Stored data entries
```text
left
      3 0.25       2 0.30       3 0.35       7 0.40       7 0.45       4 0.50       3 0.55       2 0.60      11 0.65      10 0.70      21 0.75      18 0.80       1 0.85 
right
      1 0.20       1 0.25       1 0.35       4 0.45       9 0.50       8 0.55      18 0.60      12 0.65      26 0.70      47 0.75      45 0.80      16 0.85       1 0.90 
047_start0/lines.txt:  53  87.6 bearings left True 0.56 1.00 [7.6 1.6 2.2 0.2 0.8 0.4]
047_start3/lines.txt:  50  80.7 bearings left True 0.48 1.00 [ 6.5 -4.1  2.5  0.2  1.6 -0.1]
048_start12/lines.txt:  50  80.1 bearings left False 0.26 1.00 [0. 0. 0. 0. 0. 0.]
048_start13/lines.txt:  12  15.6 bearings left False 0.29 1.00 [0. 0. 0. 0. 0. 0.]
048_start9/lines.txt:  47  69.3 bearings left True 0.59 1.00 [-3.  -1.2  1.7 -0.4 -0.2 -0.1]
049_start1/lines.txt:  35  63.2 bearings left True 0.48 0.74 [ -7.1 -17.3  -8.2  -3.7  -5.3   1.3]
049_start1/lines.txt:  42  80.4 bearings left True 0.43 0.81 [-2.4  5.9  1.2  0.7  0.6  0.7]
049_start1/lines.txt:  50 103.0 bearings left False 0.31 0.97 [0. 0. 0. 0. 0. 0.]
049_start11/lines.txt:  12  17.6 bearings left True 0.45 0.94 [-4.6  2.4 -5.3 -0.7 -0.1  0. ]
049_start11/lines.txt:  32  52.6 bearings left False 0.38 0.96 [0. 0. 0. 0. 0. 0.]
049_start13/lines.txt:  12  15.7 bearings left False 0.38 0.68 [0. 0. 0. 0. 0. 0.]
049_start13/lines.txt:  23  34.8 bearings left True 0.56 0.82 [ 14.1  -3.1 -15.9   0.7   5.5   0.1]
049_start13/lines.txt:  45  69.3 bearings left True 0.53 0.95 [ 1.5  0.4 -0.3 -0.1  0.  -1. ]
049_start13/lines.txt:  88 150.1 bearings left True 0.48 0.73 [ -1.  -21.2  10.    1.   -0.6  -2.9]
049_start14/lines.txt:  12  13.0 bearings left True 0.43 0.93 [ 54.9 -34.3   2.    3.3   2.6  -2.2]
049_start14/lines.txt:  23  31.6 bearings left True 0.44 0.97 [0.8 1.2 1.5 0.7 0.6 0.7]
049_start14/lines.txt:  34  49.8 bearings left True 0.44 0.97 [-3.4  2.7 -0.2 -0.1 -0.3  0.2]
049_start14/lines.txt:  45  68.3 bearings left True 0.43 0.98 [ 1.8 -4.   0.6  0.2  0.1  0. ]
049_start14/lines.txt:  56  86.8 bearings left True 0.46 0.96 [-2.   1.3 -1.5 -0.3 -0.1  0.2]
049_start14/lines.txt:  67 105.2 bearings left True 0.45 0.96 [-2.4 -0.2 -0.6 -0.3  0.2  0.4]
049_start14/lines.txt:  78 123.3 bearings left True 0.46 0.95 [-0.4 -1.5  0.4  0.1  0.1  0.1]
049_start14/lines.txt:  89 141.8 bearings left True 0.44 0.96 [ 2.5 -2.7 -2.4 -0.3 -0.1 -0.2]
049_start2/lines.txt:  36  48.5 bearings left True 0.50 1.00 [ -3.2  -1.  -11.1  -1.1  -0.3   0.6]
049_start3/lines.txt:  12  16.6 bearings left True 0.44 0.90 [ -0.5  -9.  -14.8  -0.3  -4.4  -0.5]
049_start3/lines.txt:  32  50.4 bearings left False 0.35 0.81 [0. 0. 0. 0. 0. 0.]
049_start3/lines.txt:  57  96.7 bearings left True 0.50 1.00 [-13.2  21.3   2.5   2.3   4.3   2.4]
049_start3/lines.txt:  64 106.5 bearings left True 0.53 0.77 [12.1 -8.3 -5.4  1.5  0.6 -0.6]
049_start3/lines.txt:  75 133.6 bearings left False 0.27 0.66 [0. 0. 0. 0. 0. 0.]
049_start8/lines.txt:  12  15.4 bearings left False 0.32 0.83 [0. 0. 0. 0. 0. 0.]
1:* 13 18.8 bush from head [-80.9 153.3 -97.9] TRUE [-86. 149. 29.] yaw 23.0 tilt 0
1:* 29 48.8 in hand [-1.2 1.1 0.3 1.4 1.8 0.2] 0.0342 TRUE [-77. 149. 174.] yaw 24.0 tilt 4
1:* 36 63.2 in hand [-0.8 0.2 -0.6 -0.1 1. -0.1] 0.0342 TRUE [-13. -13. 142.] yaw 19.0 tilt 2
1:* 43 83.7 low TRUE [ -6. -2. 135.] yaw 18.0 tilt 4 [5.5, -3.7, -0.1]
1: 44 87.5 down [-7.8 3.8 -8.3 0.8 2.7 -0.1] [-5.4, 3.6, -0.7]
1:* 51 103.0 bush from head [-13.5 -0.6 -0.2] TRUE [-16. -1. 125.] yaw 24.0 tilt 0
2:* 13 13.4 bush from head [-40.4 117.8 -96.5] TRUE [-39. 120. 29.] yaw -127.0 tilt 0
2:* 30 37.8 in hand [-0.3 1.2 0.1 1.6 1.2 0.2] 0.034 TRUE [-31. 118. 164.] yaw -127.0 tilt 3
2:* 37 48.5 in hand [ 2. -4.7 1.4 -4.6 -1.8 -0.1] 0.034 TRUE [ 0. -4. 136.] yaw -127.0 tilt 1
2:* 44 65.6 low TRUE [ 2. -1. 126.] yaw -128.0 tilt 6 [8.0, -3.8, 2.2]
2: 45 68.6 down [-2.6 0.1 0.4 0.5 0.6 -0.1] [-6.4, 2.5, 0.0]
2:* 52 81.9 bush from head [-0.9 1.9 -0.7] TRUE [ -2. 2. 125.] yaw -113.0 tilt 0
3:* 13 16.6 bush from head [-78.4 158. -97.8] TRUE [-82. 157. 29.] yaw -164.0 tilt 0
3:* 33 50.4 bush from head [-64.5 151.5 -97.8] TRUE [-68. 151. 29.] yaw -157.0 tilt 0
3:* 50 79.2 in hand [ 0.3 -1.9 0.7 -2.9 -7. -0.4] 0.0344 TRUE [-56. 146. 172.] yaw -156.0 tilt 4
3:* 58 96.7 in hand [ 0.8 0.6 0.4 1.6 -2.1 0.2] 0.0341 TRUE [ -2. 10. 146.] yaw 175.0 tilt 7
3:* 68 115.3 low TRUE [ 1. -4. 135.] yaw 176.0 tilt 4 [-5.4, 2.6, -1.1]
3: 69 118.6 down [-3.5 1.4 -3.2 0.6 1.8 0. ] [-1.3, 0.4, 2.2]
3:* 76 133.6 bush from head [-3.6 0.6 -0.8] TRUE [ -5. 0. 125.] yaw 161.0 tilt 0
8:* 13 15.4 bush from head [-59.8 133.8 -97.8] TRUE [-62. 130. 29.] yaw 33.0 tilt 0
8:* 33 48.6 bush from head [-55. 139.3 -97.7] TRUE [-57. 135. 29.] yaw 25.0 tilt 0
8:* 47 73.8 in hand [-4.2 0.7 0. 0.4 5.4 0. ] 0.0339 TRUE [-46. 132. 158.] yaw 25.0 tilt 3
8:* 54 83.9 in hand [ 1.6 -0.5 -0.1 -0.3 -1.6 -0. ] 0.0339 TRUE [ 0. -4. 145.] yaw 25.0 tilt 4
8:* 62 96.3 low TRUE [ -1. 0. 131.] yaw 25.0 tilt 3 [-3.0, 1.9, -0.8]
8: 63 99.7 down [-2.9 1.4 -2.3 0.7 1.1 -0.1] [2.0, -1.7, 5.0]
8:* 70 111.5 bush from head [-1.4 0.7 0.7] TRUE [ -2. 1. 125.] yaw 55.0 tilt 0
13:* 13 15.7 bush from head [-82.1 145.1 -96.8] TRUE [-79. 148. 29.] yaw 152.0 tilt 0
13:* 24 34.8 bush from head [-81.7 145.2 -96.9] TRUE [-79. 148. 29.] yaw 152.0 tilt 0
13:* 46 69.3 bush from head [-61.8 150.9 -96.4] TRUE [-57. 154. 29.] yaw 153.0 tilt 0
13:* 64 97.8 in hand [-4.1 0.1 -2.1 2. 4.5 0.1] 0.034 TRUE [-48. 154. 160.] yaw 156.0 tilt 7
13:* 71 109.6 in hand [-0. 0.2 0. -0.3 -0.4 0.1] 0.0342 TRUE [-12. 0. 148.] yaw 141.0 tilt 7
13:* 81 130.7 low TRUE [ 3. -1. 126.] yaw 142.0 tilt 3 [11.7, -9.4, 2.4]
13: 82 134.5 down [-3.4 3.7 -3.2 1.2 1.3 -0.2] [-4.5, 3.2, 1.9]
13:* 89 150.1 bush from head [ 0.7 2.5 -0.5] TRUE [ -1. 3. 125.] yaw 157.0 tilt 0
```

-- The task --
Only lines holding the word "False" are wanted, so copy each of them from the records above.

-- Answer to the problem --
048_start12/lines.txt:  50  80.1 bearings left False 0.26 1.00 [0. 0. 0. 0. 0. 0.]
048_start13/lines.txt:  12  15.6 bearings left False 0.29 1.00 [0. 0. 0. 0. 0. 0.]
049_start1/lines.txt:  50 103.0 bearings left False 0.31 0.97 [0. 0. 0. 0. 0. 0.]
049_start11/lines.txt:  32  52.6 bearings left False 0.38 0.96 [0. 0. 0. 0. 0. 0.]
049_start13/lines.txt:  12  15.7 bearings left False 0.38 0.68 [0. 0. 0. 0. 0. 0.]
049_start3/lines.txt:  32  50.4 bearings left False 0.35 0.81 [0. 0. 0. 0. 0. 0.]
049_start3/lines.txt:  75 133.6 bearings left False 0.27 0.66 [0. 0. 0. 0. 0. 0.]
049_start8/lines.txt:  12  15.4 bearings left False 0.32 0.83 [0. 0. 0. 0. 0. 0.]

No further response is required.